The Hotline mailbag publishes weekly. Send questions to wilnerhotline@bayareanewsgroup.com and include ‘mailbag’ in the subject line. Or hit me on the social media platform X: @WilnerHotline
Some questions have been edited for clarity and brevity.
We know the Pac-12 has to add at least one more school. Can you handicap the five most likely candidates? — @brycetacoma
Yes, the conference remains one football school short of the requirement, but the identity of the eighth member is one of several interconnected, unanswered questions.
We don’t know if expansion will end at eight. We don’t know when the school(s) will be added. And we don’t know if the conference is seriously considering growing the footprint into the Central Time Zone.

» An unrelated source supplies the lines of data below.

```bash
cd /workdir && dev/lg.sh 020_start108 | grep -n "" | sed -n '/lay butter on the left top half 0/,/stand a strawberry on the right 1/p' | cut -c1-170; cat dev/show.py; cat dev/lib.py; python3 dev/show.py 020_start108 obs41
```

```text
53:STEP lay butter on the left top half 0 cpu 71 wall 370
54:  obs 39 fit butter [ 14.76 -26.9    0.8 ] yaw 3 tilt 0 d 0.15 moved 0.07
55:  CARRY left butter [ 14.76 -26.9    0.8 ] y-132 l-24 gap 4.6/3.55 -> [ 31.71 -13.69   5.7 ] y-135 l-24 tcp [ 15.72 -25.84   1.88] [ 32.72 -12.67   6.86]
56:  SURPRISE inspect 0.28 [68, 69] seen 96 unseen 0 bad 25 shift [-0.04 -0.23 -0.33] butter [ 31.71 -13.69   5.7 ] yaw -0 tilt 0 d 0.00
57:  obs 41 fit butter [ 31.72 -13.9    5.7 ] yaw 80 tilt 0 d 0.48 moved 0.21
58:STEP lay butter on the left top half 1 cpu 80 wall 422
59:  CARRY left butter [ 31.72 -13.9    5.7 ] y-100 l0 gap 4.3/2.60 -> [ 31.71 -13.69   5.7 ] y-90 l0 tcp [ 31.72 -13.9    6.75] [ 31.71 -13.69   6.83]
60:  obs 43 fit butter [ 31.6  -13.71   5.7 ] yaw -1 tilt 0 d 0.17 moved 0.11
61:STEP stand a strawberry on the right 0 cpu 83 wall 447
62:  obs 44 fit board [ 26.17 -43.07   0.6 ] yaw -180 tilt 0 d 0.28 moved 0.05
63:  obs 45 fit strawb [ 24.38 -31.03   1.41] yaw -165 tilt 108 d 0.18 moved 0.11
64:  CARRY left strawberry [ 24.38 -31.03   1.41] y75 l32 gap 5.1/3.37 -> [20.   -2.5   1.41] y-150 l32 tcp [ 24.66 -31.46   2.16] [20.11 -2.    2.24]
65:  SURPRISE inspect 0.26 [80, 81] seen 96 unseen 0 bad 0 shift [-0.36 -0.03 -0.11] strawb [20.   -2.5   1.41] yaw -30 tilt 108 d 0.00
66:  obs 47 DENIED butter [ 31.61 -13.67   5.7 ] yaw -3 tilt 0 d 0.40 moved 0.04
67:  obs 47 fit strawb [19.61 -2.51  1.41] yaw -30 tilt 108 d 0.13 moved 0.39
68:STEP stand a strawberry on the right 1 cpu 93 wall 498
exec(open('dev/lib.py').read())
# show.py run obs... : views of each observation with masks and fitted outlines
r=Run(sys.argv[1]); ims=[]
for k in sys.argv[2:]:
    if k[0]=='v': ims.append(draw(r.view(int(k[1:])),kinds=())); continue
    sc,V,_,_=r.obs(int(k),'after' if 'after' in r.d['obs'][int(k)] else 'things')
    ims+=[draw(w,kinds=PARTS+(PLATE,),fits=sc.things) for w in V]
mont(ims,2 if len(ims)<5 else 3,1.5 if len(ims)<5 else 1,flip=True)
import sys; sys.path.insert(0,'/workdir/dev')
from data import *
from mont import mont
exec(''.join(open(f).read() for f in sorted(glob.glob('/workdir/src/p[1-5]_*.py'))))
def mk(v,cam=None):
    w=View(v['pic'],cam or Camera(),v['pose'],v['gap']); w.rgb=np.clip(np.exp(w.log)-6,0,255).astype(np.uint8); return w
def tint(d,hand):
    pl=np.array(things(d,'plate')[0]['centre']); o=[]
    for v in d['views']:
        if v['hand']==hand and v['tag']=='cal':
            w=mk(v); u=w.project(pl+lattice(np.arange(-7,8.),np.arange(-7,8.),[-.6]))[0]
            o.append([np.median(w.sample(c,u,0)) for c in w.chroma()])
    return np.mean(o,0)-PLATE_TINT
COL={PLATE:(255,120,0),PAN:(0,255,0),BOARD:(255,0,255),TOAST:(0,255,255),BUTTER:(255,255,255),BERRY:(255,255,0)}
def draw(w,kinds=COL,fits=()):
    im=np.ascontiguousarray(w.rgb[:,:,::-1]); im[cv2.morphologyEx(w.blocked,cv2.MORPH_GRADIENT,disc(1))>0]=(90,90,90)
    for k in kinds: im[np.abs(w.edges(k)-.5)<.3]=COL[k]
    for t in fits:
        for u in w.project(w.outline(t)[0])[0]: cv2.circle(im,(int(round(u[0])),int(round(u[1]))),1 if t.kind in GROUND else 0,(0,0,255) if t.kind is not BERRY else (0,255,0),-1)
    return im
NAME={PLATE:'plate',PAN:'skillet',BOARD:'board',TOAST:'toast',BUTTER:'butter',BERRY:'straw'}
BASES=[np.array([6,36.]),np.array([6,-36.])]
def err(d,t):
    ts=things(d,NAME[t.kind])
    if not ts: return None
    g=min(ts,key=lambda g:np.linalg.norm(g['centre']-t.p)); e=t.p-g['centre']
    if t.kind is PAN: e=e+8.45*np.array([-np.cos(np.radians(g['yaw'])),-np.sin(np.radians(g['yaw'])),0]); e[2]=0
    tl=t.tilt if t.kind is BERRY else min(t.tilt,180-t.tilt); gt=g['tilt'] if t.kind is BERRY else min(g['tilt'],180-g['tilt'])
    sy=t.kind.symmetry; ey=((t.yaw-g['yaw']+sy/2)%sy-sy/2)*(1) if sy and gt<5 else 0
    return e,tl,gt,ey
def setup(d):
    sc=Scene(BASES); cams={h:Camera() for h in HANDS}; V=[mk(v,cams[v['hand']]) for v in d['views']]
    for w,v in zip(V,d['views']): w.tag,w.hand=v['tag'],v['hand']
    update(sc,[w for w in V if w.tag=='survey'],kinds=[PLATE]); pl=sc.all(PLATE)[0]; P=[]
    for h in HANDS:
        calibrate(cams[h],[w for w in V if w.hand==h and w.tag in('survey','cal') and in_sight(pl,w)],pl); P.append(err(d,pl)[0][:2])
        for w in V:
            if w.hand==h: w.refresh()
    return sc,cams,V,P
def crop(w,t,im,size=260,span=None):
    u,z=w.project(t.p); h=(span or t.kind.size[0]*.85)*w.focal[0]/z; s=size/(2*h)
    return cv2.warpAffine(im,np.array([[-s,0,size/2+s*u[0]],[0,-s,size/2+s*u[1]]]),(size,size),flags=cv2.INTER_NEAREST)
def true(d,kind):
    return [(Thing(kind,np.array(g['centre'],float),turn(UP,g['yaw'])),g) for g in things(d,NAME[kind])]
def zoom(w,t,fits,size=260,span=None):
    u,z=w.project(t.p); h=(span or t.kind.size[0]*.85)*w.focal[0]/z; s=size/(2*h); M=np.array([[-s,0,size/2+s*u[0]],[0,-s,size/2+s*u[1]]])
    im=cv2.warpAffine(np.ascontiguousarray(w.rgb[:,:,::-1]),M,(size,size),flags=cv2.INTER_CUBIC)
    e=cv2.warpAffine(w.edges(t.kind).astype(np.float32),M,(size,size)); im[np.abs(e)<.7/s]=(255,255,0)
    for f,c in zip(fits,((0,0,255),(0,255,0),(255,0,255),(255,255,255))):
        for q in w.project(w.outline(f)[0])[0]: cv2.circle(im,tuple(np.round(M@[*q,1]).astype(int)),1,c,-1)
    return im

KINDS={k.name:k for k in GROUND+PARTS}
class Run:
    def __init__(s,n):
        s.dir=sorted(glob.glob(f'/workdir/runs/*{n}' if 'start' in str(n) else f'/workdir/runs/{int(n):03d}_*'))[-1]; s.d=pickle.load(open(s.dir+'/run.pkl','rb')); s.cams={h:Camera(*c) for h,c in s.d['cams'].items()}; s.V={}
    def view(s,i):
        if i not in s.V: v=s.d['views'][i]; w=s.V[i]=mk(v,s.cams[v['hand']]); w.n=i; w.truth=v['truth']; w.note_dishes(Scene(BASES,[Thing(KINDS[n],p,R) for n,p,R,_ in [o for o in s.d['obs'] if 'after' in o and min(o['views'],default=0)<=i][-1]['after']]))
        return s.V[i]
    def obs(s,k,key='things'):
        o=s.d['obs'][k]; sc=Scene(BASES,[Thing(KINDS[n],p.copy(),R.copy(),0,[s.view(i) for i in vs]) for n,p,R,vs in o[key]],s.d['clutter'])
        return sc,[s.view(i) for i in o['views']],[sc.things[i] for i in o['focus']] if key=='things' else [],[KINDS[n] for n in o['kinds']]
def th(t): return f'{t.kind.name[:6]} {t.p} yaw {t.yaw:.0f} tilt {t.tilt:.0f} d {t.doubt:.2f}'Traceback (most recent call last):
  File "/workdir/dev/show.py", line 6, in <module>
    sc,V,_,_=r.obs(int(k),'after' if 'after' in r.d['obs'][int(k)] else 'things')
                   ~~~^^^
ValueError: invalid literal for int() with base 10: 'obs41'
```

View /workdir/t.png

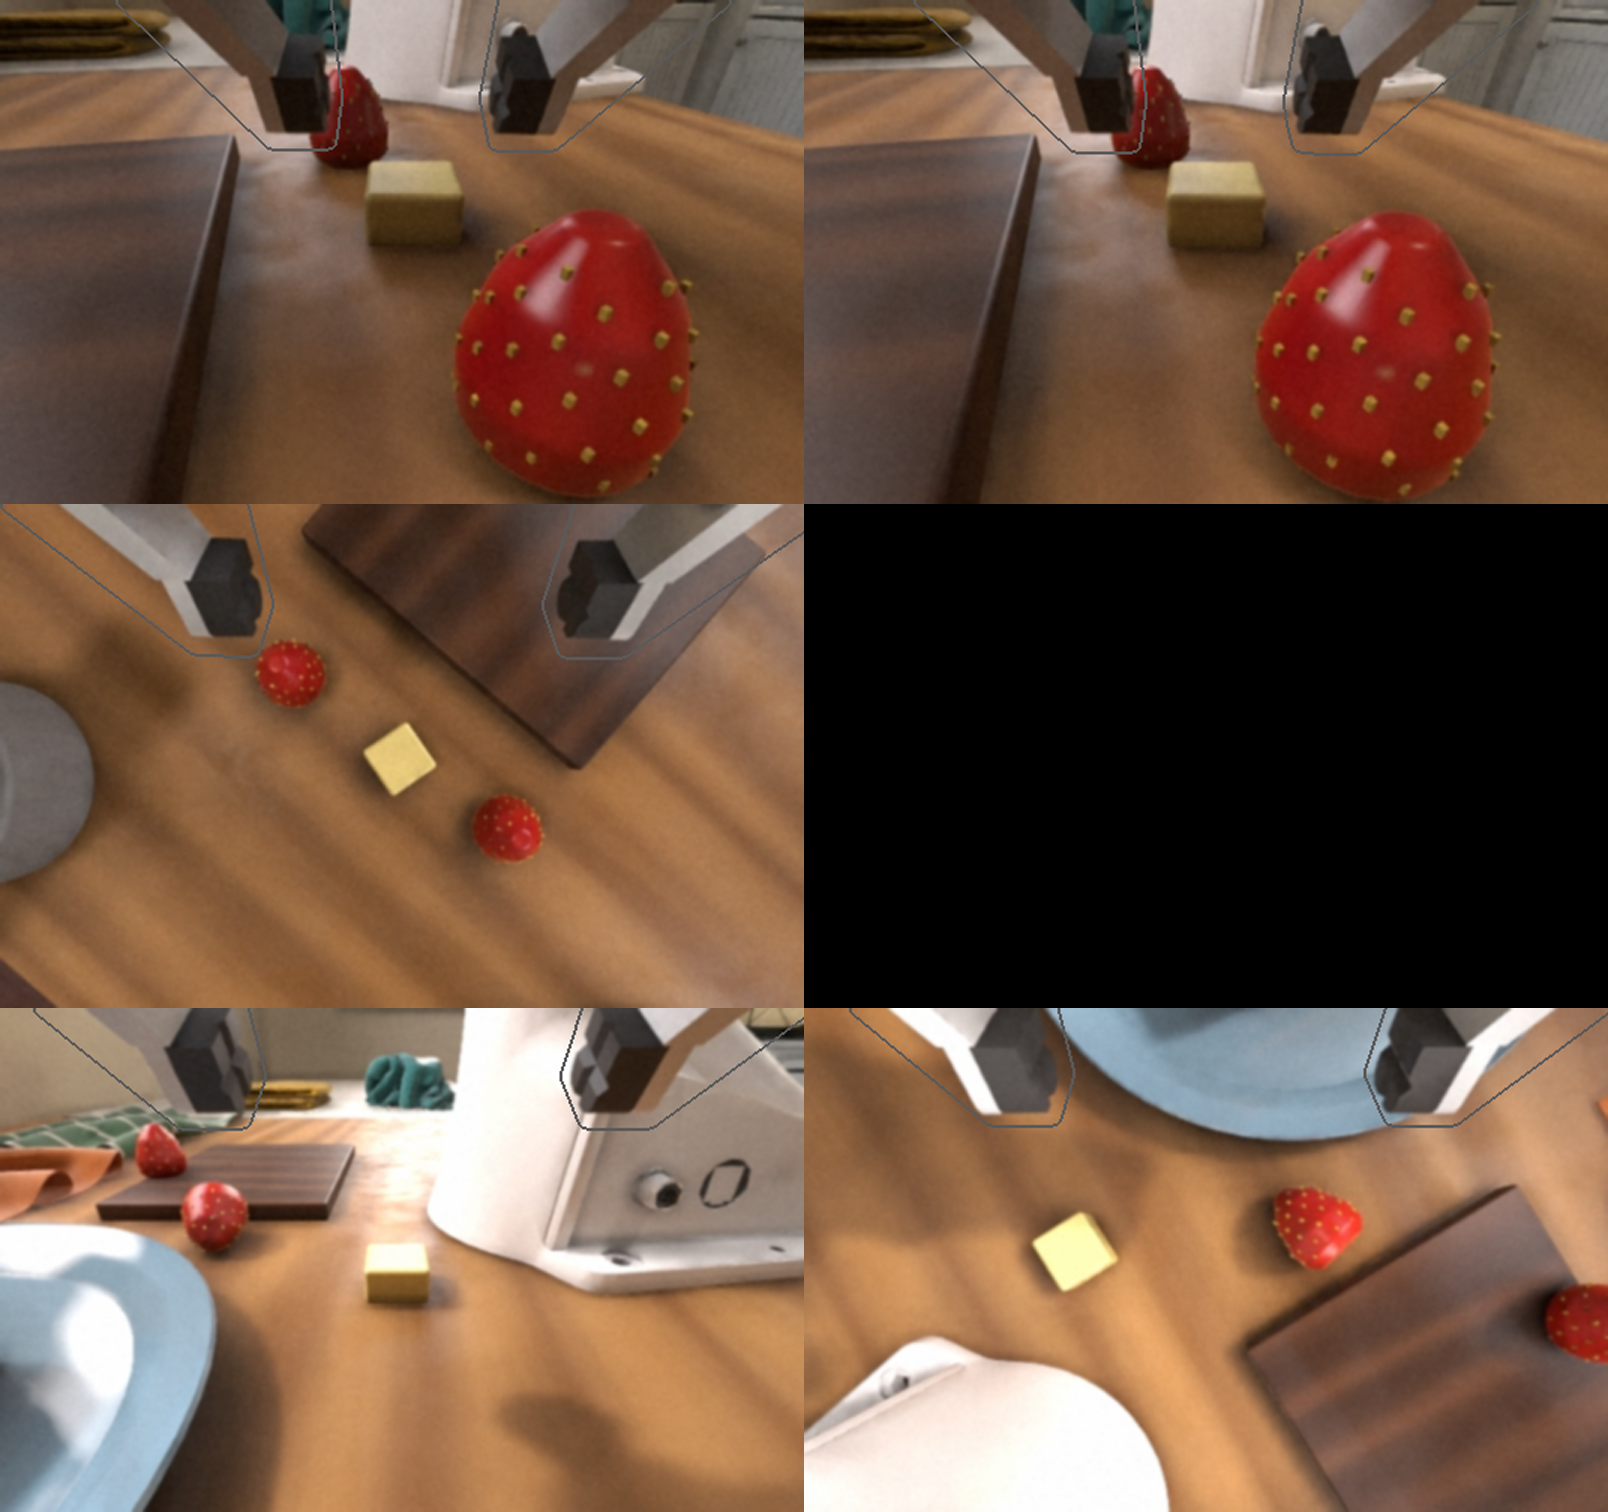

The Pac-12 is currently focused on securing a media rights deal for the contract cycle beginning in the summer of 2026. We’re skeptical that any single option could materially alter the overall valuation. The Pac-12 landed the schools it needed, particularly Boise State (football) and Gonzaga (basketball).
There are two ways to answer the specific question posed above.
The short and simple response is this: The next school probably will be UNLV from the Mountain West, Texas State from the Sun Belt, Memphis, Tulane or South Florida from the American or some combination of those five.
The more nuanced, less satisfying answer: It’s too early to know. Give us two months, and the Hotline should have a better feel for the situation. Why two? Because there’s an additional dynamic to consider: The antitrust lawsuit filed by the Pac-12 against the Mountain West in September.
For those unfamiliar, here’s a brief recap.
— The scheduling agreement between the conferences for the 2024 football season included a so-called poaching penalty in the event the Pac-12 offered membership to any Mountain West schools (and they accepted).
— The cost for grabbing five (Boise State, Colorado State, Fresno State, San Diego State and Utah State) is $55 million.
— In September, the Pac-12 initiated legal action against the Mountain West in the Northern District of California over the poaching penalty, asking the court to declare it an antitrust violation. (The legal complaint claims the penalty was designed “to stifle” competition and create an “artificial barrier to entry” for schools to join the Pac-12.)
— Two months later, the Mountain West filed a motion to dismiss the lawsuit — a motion based, in part, on the Pac-12 being a willing signatory to the scheduling partnership. (If the contract was illegal, why sign?)
Now skip ahead to the present, and our hesitancy to handicap the next phase of Pac-12 expansion.
The key date in all this, in our opinion, is March 25: The date of the hearing on the Mountain West’s motion to dismiss the lawsuit.
If Magistrate Judge Susan van Keulen rules in favor of the Mountain West and ends the legal challenge, the Pac-12 will be on the hook for $55 million and, perhaps, have no choice but to pursue Texas State.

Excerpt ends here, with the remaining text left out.